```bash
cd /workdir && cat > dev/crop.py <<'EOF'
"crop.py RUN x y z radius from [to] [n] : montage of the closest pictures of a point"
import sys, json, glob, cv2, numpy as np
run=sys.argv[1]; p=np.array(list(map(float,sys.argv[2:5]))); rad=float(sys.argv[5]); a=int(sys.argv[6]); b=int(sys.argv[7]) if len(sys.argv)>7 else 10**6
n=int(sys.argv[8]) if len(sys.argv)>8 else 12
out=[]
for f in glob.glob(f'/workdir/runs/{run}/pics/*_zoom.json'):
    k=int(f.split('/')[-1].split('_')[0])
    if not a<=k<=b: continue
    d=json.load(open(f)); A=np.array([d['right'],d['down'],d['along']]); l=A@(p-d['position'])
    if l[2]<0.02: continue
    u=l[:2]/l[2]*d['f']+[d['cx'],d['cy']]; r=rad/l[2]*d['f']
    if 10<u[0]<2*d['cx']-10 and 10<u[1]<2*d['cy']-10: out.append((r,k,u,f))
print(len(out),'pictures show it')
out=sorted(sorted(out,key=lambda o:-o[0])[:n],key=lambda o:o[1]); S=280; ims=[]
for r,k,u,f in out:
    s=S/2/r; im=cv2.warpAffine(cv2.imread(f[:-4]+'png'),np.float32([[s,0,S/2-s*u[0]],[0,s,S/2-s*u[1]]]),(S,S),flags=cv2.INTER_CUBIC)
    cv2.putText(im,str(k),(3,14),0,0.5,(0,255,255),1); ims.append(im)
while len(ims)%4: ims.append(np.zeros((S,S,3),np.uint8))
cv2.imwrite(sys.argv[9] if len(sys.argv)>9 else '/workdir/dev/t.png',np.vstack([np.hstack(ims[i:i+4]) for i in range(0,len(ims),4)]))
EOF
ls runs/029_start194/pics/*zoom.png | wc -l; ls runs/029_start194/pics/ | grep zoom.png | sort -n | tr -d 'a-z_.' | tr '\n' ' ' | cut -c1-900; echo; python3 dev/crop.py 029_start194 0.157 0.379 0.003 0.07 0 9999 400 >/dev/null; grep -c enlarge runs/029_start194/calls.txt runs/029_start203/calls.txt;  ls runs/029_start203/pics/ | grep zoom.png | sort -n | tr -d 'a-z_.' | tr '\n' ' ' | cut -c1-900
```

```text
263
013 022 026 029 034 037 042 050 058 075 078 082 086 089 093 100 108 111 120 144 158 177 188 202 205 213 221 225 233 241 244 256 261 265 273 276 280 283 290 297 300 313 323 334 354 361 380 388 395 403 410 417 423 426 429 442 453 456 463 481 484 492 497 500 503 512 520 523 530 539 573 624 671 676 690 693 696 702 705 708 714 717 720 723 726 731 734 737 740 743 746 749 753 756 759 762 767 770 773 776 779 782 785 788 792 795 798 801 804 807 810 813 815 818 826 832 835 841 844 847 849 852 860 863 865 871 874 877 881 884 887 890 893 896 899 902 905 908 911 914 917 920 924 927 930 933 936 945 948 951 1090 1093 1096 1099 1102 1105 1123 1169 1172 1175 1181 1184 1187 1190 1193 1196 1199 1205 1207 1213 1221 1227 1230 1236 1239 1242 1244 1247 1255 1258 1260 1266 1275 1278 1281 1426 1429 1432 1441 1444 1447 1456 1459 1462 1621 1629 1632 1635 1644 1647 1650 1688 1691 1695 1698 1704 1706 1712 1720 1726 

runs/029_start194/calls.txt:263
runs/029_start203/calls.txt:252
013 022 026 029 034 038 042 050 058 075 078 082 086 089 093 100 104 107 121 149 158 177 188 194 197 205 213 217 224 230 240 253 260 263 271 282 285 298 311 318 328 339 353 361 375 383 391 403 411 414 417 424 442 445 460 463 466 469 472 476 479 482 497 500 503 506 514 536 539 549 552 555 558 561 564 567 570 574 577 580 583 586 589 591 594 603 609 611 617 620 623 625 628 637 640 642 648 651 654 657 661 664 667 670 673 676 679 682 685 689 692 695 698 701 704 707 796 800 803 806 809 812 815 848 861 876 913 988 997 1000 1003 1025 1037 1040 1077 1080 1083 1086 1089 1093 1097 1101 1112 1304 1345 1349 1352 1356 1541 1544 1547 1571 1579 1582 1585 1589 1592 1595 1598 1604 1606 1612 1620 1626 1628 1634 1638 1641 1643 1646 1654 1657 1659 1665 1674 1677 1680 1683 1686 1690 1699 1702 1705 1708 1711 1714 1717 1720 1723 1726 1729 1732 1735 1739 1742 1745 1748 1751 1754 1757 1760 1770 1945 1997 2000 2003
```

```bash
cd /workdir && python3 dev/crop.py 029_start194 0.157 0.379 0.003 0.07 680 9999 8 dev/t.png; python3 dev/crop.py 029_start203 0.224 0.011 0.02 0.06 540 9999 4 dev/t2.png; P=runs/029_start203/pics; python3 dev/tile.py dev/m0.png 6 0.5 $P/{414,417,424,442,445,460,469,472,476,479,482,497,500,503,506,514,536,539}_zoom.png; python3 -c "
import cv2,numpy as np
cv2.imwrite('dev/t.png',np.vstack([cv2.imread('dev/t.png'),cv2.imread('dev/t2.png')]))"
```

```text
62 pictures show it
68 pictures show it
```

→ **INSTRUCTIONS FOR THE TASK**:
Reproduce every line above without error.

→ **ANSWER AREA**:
```bash
cd /workdir && cat > dev/crop.py <<'EOF'
"crop.py RUN x y z radius from [to] [n] : montage of the closest pictures of a point"
import sys, json, glob, cv2, numpy as np
run=sys.argv[1]; p=np.array(list(map(float,sys.argv[2:5]))); rad=float(sys.argv[5]); a=int(sys.argv[6]); b=int(sys.argv[7]) if len(sys.argv)>7 else 10**6
n=int(sys.argv[8]) if len(sys.argv)>8 else 12
out=[]
for f in glob.glob(f'/workdir/runs/{run}/pics/*_zoom.json'):
    k=int(f.split('/')[-1].split('_')[0])
    if not a<=k<=b: continue
    d=json.load(open(f)); A=np.array([d['right'],d['down'],d['along']]); l=A@(p-d['position'])
    if l[2]<0.02: continue
    u=l[:2]/l[2]*d['f']+[d['cx'],d['cy']]; r=rad/l[2]*d['f']
    if 10<u[0]<2*d['cx']-10 and 10<u[1]<2*d['cy']-10: out.append((r,k,u,f))
print(len(out),'pictures show it')
out=sorted(sorted(out,key=lambda o:-o[0])[:n],key=lambda o:o[1]); S=280; ims=[]
for r,k,u,f in out:
    s=S/2/r; im=cv2.warpAffine(cv2.imread(f[:-4]+'png'),np.float32([[s,0,S/2-s*u[0]],[0,s,S/2-s*u[1]]]),(S,S),flags=cv2.INTER_CUBIC)
    cv2.putText(im,str(k),(3,14),0,0.5,(0,255,255),1); ims.append(im)
while len(ims)%4: ims.append(np.zeros((S,S,3),np.uint8))
cv2.imwrite(sys.argv[9] if len(sys.argv)>9 else '/workdir/dev/t.png',np.vstack([np.hstack(ims[i:i+4]) for i in range(0,len(ims),4)]))
EOF
ls runs/029_start194/pics/*zoom.png | wc -l; ls runs/029_start194/pics/ | grep zoom.png | sort -n | tr -d 'a-z_.' | tr '\n' ' ' | cut -c1-900; echo; python3 dev/crop.py 029_start194 0.157 0.379 0.003 0.07 0 9999 400 >/dev/null; grep -c enlarge runs/029_start194/calls.txt runs/029_start203/calls.txt;  ls runs/029_start203/pics/ | grep zoom.png | sort -n | tr -d 'a-z_.' | tr '\n' ' ' | cut -c1-900
```

```text
263
013 022 026 029 034 037 042 050 058 075 078 082 086 089 093 100 108 111 120 144 158 177 188 202 205 213 221 225 233 241 244 256 261 265 273 276 280 283 290 297 300 313 323 334 354 361 380 388 395 403 410 417 423 426 429 442 453 456 463 481 484 492 497 500 503 512 520 523 530 539 573 624 671 676 690 693 696 702 705 708 714 717 720 723 726 731 734 737 740 743 746 749 753 756 759 762 767 770 773 776 779 782 785 788 792 795 798 801 804 807 810 813 815 818 826 832 835 841 844 847 849 852 860 863 865 871 874 877 881 884 887 890 893 896 899 902 905 908 911 914 917 920 924 927 930 933 936 945 948 951 1090 1093 1096 1099 1102 1105 1123 1169 1172 1175 1181 1184 1187 1190 1193 1196 1199 1205 1207 1213 1221 1227 1230 1236 1239 1242 1244 1247 1255 1258 1260 1266 1275 1278 1281 1426 1429 1432 1441 1444 1447 1456 1459 1462 1621 1629 1632 1635 1644 1647 1650 1688 1691 1695 1698 1704 1706 1712 1720 1726 

runs/029_start194/calls.txt:263
runs/029_start203/calls.txt:252
013 022 026 029 034 038 042 050 058 075 078 082 086 089 093 100 104 107 121 149 158 177 188 194 197 205 213 217 224 230 240 253 260 263 271 282 285 298 311 318 328 339 353 361 375 383 391 403 411 414 417 424 442 445 460 463 466 469 472 476 479 482 497 500 503 506 514 536 539 549 552 555 558 561 564 567 570 574 577 580 583 586 589 591 594 603 609 611 617 620 623 625 628 637 640 642 648 651 654 657 661 664 667 670 673 676 679 682 685 689 692 695 698 701 704 707 796 800 803 806 809 812 815 848 861 876 913 988 997 1000 1003 1025 1037 1040 1077 1080 1083 1086 1089 1093 1097 1101 1112 1304 1345 1349 1352 1356 1541 1544 1547 1571 1579 1582 1585 1589 1592 1595 1598 1604 1606 1612 1620 1626 1628 1634 1638 1641 1643 1646 1654 1657 1659 1665 1674 1677 1680 1683 1686 1690 1699 1702 1705 1708 1711 1714 1717 1720 1723 1726 1729 1732 1735 1739 1742 1745 1748 1751 1754 1757 1760 1770 1945 1997 2000 2003
```

```bash
cd /workdir && python3 dev/crop.py 029_start194 0.157 0.379 0.003 0.07 680 9999 8 dev/t.png; python3 dev/crop.py 029_start203 0.224 0.011 0.02 0.06 540 9999 4 dev/t2.png; P=runs/029_start203/pics; python3 dev/tile.py dev/m0.png 6 0.5 $P/{414,417,424,442,445,460,469,472,476,479,482,497,500,503,506,514,536,539}_zoom.png; python3 -c "
import cv2,numpy as np
cv2.imwrite('dev/t.png',np.vstack([cv2.imread('dev/t.png'),cv2.imread('dev/t2.png')]))"
```

```text
62 pictures show it
68 pictures show it
```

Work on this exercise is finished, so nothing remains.